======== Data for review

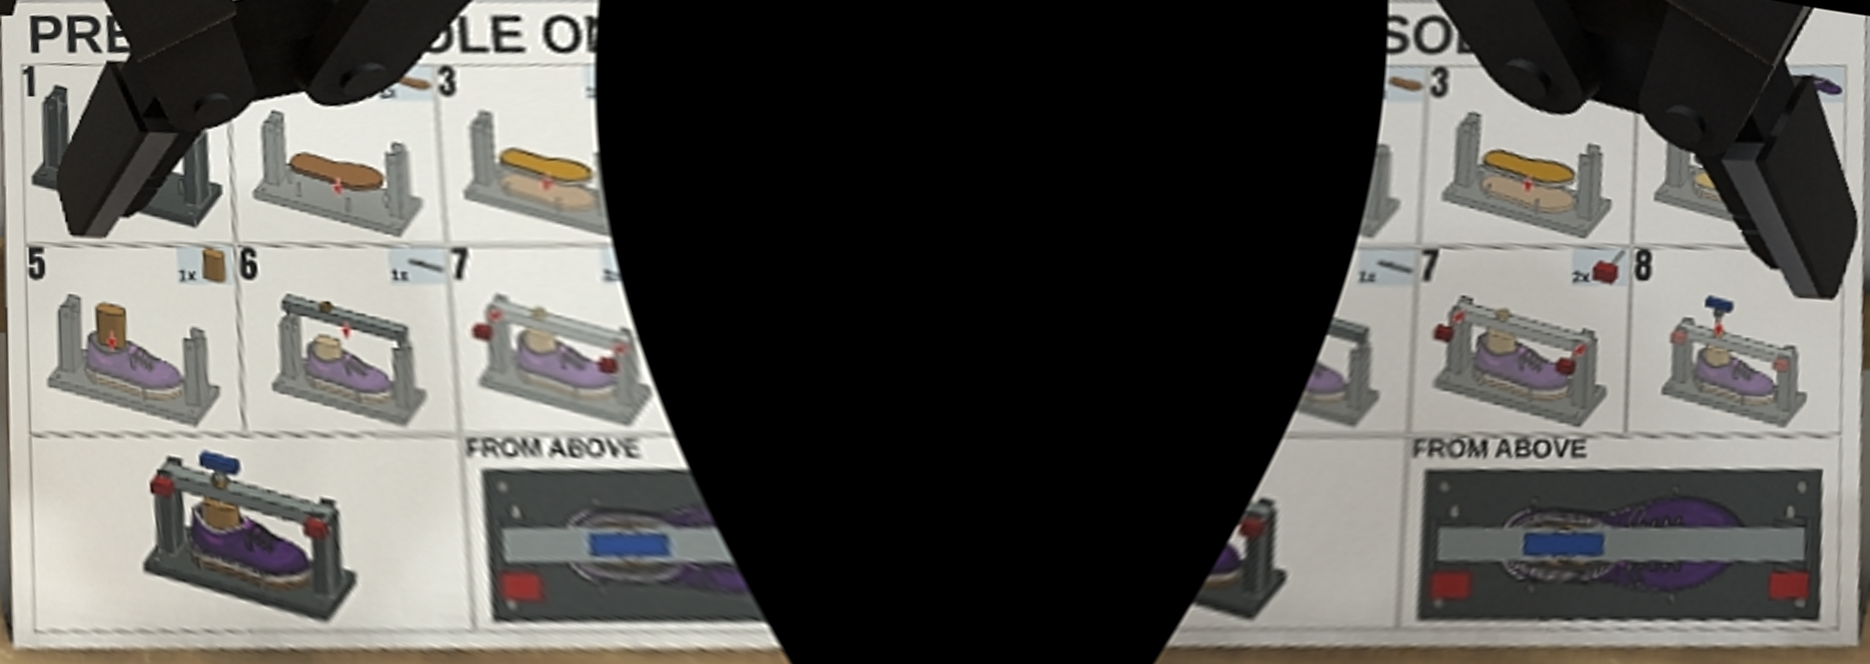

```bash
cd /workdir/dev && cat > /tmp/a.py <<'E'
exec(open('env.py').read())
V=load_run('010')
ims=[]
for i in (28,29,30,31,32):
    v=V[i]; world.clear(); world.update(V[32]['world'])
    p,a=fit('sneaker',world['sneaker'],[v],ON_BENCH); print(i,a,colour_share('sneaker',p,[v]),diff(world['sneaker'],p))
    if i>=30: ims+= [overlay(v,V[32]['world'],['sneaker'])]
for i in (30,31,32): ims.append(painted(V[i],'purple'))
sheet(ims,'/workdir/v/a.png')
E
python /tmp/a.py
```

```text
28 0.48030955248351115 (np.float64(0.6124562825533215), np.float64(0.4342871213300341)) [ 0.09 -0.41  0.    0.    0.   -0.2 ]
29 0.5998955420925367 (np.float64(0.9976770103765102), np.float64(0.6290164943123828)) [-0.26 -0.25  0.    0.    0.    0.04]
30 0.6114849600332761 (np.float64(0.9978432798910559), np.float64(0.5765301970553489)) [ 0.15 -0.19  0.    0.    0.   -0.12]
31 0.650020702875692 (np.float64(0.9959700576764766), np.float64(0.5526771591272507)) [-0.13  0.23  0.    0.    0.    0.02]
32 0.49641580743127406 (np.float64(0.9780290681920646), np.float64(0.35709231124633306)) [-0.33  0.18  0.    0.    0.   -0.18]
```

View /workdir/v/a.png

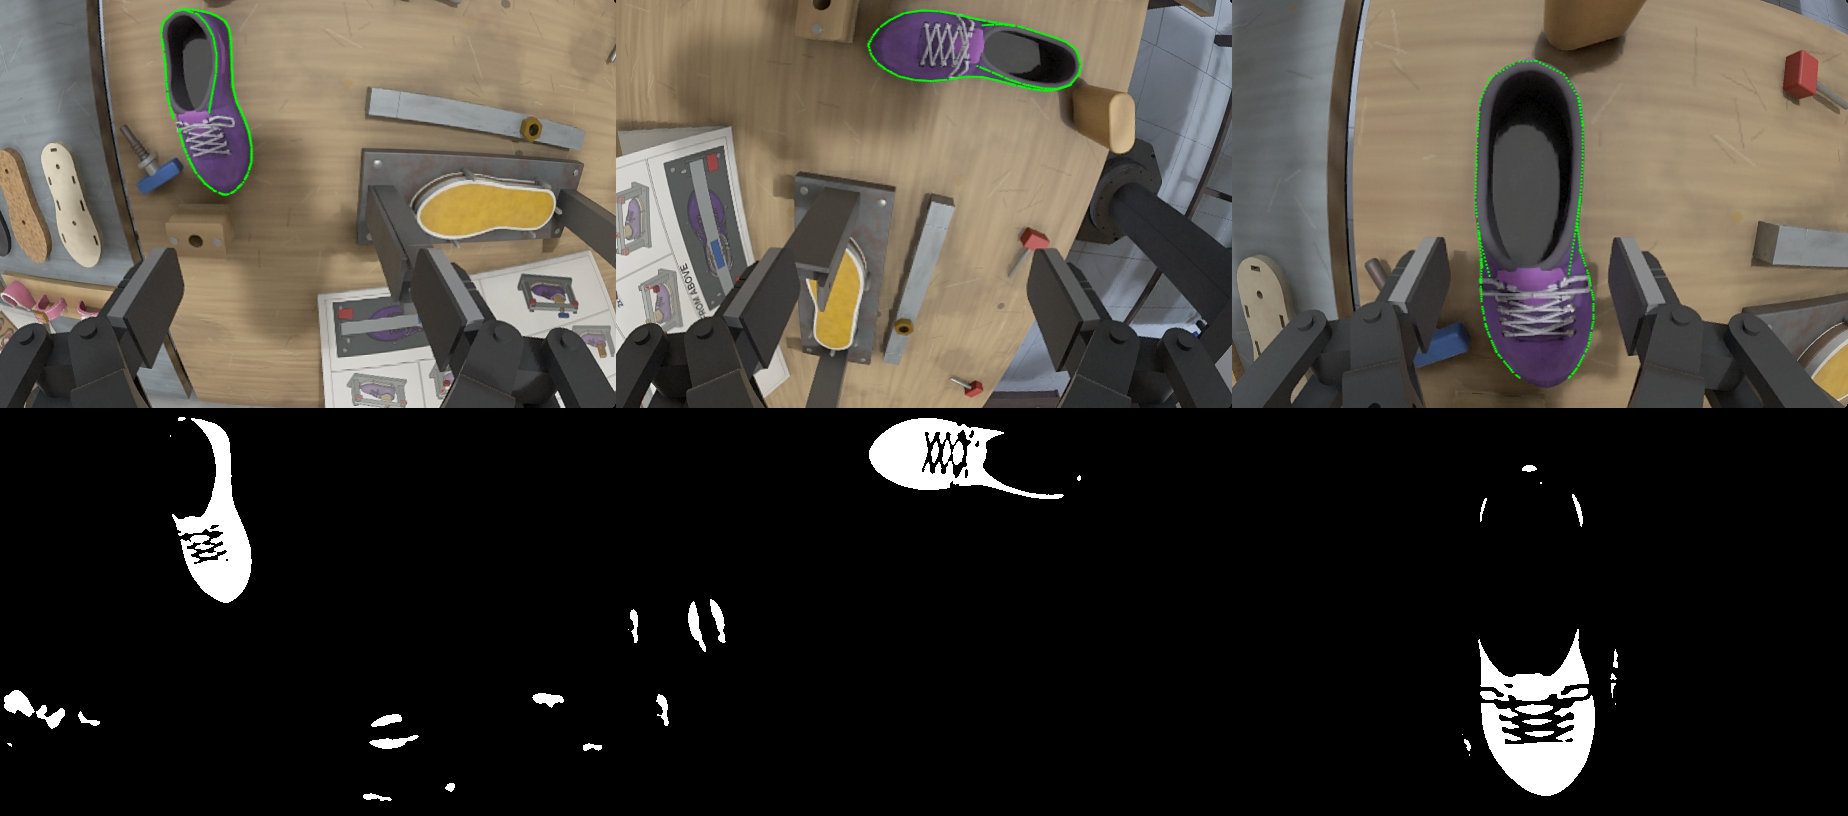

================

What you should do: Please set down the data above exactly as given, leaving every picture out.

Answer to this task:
```bash
cd /workdir/dev && cat > /tmp/a.py <<'E'
exec(open('env.py').read())
V=load_run('010')
ims=[]
for i in (28,29,30,31,32):
    v=V[i]; world.clear(); world.update(V[32]['world'])
    p,a=fit('sneaker',world['sneaker'],[v],ON_BENCH); print(i,a,colour_share('sneaker',p,[v]),diff(world['sneaker'],p))
    if i>=30: ims+= [overlay(v,V[32]['world'],['sneaker'])]
for i in (30,31,32): ims.append(painted(V[i],'purple'))
sheet(ims,'/workdir/v/a.png')
E
python /tmp/a.py
```

```text
28 0.48030955248351115 (np.float64(0.6124562825533215), np.float64(0.4342871213300341)) [ 0.09 -0.41  0.    0.    0.   -0.2 ]
29 0.5998955420925367 (np.float64(0.9976770103765102), np.float64(0.6290164943123828)) [-0.26 -0.25  0.    0.    0.    0.04]
30 0.6114849600332761 (np.float64(0.9978432798910559), np.float64(0.5765301970553489)) [ 0.15 -0.19  0.    0.    0.   -0.12]
31 0.650020702875692 (np.float64(0.9959700576764766), np.float64(0.5526771591272507)) [-0.13  0.23  0.    0.    0.    0.02]
32 0.49641580743127406 (np.float64(0.9780290681920646), np.float64(0.35709231124633306)) [-0.33  0.18  0.    0.    0.   -0.18]
```

View /workdir/v/a.png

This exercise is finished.